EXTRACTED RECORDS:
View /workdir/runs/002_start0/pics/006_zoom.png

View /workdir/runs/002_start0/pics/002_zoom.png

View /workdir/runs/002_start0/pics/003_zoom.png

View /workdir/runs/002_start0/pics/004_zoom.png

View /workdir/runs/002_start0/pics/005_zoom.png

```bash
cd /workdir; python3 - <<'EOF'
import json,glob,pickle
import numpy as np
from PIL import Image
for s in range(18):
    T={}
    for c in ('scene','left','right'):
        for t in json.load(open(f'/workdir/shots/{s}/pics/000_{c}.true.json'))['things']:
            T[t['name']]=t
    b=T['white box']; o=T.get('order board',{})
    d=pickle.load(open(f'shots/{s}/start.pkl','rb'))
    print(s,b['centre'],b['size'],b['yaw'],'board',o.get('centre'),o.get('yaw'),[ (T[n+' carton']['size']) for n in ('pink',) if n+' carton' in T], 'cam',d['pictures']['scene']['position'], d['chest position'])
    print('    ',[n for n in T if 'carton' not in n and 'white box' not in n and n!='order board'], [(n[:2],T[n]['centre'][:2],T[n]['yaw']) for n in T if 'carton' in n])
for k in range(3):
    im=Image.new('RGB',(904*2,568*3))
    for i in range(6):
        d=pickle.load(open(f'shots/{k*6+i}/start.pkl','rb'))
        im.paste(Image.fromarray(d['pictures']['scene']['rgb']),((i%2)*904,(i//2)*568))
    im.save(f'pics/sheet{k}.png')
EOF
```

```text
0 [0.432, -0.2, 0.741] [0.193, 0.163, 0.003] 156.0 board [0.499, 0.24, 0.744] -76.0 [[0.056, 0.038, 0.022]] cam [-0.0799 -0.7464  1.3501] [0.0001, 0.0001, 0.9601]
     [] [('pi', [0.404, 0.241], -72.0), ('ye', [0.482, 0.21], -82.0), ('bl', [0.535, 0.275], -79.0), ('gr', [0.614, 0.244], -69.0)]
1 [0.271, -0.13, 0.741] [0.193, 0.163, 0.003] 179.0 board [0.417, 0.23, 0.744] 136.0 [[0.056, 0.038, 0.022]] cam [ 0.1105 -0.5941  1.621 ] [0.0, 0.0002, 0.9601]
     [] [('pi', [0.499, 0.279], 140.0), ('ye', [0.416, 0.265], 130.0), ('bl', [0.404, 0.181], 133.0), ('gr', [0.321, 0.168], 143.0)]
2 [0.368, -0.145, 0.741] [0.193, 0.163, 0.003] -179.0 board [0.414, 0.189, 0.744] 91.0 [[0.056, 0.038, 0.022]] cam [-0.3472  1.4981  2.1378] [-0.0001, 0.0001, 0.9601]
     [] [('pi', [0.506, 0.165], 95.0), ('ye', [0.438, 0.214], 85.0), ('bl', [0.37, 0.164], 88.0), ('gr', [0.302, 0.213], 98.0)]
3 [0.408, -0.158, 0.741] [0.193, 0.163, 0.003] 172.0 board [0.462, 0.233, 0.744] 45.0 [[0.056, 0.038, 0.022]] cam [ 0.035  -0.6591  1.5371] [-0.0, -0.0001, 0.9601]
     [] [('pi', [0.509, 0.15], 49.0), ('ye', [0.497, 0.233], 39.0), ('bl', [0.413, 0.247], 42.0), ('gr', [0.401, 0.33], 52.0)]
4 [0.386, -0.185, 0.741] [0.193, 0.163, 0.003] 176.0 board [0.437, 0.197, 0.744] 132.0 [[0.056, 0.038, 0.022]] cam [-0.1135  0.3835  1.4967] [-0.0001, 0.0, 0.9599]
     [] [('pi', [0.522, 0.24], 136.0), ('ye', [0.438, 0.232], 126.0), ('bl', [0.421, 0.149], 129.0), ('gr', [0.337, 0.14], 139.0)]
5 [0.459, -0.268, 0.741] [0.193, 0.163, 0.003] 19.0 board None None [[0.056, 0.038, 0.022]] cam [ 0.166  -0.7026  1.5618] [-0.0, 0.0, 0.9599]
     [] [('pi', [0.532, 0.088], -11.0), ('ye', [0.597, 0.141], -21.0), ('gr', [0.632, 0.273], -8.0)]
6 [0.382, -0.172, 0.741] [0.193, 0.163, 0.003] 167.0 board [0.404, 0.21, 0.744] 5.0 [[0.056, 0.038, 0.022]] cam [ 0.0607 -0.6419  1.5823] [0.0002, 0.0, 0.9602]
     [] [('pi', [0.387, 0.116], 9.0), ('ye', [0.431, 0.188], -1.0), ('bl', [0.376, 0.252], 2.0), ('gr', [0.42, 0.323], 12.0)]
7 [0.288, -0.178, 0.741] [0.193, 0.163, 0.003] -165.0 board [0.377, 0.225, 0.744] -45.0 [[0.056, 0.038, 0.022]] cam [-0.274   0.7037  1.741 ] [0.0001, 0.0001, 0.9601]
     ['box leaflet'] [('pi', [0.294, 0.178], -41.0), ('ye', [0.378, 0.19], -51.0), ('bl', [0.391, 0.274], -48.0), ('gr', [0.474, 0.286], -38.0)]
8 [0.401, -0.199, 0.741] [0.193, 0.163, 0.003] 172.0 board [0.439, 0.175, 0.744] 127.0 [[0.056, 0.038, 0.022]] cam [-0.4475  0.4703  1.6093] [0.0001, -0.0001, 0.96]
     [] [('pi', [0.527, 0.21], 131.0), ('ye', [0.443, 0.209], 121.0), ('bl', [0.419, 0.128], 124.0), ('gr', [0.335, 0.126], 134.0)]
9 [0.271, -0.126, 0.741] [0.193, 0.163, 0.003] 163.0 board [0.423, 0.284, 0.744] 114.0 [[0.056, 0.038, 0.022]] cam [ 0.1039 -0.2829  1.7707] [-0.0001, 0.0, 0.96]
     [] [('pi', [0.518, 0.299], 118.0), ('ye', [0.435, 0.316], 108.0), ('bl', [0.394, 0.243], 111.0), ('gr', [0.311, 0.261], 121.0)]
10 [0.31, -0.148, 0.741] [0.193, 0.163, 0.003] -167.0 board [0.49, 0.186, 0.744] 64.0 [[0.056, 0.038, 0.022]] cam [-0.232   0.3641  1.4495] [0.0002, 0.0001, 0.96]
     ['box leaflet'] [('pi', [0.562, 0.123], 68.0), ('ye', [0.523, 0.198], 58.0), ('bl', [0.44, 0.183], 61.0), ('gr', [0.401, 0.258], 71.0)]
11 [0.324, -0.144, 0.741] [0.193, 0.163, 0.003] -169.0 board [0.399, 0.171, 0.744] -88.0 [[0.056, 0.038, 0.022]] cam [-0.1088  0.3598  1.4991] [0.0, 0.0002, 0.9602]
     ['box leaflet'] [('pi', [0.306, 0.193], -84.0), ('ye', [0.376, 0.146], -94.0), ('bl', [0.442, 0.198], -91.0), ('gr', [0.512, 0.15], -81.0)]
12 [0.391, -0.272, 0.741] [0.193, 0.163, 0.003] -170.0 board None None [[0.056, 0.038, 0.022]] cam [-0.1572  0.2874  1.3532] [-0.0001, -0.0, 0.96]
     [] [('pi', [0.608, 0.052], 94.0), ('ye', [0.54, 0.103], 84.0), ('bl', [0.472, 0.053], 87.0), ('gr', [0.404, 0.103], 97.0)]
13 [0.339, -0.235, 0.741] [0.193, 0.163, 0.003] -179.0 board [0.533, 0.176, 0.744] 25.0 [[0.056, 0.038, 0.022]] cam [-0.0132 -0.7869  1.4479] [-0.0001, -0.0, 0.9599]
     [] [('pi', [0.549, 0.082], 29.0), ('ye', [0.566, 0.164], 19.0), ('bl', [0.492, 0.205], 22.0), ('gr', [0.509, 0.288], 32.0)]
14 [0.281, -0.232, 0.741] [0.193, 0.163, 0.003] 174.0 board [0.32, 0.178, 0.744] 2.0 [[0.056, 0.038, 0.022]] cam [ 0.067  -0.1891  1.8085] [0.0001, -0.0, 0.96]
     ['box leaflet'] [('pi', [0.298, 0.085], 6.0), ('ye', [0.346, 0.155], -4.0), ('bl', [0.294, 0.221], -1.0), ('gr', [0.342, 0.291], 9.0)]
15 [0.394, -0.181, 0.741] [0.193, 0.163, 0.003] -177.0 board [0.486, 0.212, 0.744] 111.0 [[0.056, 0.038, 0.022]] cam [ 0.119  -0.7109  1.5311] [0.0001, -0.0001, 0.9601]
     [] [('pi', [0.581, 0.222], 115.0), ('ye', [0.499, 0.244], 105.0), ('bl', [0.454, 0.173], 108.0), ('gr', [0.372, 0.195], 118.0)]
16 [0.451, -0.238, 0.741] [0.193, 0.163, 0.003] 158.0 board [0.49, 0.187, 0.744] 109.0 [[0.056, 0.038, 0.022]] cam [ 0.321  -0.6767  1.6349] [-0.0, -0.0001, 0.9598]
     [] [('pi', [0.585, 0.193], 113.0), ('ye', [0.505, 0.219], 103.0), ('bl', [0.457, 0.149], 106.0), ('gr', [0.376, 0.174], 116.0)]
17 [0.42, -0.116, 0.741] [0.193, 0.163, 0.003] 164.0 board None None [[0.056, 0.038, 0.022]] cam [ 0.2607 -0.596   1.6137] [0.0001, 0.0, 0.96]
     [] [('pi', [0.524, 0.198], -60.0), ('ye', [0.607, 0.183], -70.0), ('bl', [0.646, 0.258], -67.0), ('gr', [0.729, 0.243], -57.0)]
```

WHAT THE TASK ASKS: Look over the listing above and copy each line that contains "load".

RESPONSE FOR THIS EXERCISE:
        for t in json.load(open(f'/workdir/shots/{s}/pics/000_{c}.true.json'))['things']:
    d=pickle.load(open(f'shots/{s}/start.pkl','rb'))
        d=pickle.load(open(f'shots/{k*6+i}/start.pkl','rb'))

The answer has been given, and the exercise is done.